Aside from the constitutional doctrine that proceedings in Parliament may not be questioned in any court, the police have plenty of real work to be getting on with, without their time being wasted on the carryings-on with Mr Speaker.
Apparently, somebody has complained to the police because Mr Speaker, John Bercow, was heard to mutter under his breath “stupid woman” after an acrimonious row with the Leader of the House of Commons, Andrea Leadsom.
The row was over the decision by a minister to make a statement on a ‘supply day’. Supply days are given to the Opposition to decide what is debated and, by convention, the Government does not intrude with its own business which would otherwise crowd-out the time available for the subject chosen by the Opposition. For a minister to take up the time with a statement is rather ‘bad form’, and the person responsible for scheduling the business of the House is the Leader.

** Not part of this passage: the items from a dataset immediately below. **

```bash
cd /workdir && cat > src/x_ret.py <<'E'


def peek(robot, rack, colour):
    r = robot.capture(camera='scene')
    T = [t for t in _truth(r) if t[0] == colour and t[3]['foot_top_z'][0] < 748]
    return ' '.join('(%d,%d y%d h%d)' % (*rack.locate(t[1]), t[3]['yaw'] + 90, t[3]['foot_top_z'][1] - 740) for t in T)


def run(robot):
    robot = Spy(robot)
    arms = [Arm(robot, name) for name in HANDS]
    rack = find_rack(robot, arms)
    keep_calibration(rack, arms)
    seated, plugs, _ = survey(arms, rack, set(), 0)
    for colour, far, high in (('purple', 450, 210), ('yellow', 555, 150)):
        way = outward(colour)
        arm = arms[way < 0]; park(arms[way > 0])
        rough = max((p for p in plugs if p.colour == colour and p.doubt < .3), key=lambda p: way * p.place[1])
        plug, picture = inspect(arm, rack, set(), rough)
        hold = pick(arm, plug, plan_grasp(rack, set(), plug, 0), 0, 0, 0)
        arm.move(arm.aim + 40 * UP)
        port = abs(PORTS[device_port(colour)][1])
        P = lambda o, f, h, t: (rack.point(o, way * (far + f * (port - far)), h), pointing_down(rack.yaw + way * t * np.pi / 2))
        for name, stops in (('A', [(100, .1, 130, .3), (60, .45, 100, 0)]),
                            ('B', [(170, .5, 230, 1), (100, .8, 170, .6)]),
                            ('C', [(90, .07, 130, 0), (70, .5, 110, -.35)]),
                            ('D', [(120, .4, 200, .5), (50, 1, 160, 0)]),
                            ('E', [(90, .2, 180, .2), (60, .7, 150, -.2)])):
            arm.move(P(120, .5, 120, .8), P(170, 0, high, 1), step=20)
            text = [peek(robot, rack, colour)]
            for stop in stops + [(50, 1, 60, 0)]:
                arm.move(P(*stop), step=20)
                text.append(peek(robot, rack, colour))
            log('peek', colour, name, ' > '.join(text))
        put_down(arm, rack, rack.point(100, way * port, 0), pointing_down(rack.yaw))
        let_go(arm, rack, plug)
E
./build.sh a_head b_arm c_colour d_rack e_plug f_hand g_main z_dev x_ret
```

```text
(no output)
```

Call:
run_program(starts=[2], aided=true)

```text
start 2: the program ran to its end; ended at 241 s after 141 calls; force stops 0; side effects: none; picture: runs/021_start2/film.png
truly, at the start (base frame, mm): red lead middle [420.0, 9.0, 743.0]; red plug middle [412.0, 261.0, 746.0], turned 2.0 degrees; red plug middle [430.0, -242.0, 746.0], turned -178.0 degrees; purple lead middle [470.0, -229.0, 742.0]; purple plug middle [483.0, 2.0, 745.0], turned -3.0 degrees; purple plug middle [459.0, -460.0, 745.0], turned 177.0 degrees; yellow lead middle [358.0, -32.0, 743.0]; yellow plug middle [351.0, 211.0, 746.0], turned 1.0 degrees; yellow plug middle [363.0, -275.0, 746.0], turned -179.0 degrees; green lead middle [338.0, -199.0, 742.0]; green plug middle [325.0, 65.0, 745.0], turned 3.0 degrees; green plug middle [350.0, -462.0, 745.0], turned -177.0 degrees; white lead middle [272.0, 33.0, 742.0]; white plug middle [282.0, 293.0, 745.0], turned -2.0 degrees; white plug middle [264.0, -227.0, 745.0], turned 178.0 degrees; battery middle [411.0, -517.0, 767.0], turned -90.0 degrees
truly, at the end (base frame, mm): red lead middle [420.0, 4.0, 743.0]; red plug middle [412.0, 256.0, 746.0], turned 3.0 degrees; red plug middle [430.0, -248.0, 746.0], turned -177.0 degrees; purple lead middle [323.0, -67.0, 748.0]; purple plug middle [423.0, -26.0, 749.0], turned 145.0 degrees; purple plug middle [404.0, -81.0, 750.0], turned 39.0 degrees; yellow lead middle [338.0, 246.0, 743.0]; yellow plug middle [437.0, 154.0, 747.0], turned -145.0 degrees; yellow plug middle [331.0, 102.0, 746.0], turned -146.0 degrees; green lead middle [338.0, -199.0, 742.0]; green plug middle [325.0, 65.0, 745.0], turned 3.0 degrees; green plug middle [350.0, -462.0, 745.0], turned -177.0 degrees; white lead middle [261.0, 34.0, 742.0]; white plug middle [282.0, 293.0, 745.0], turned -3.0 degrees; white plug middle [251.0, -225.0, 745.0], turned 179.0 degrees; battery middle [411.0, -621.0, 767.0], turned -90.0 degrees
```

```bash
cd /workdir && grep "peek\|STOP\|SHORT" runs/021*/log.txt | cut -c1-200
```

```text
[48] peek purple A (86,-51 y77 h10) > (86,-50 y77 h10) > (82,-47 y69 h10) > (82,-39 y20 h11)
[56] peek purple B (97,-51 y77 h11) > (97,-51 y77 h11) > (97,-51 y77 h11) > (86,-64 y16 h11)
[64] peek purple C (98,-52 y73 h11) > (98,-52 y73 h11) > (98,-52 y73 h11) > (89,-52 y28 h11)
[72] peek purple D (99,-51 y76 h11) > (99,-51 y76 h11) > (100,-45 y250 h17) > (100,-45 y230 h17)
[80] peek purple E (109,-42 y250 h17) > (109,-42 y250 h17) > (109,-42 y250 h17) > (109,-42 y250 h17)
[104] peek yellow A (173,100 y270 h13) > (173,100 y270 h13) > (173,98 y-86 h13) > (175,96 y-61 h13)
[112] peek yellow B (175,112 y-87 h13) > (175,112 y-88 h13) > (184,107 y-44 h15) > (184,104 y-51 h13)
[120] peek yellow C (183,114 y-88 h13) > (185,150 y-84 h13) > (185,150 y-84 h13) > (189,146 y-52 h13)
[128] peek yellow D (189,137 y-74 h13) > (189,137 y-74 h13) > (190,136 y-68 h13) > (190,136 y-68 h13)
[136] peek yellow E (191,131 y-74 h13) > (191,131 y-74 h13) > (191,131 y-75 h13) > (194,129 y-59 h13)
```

Now, the Leader of the House has a dual function: as a cabinet minister she is clearly part of the Government, but equally, she is Leader of the whole House of Commons and therefore should be sensitive to the views of back-benchers on both sides of the chamber. Allowing a Government statement on an Opposition day, at the very least, shows a certain lack of sensitivity, which irritated Mr Speaker.
In the scale of crimes and insensitivities however, it doesn’t rank that highly, and it’s not as if it hasn’t happened before under governments of both colours.
The next day Mr Speaker explained -without apologising: He told us that his overheard remark ‘stupid’ referred only to his opinion about the decision to put on a Government statement on an Opposition day, and he stood by it.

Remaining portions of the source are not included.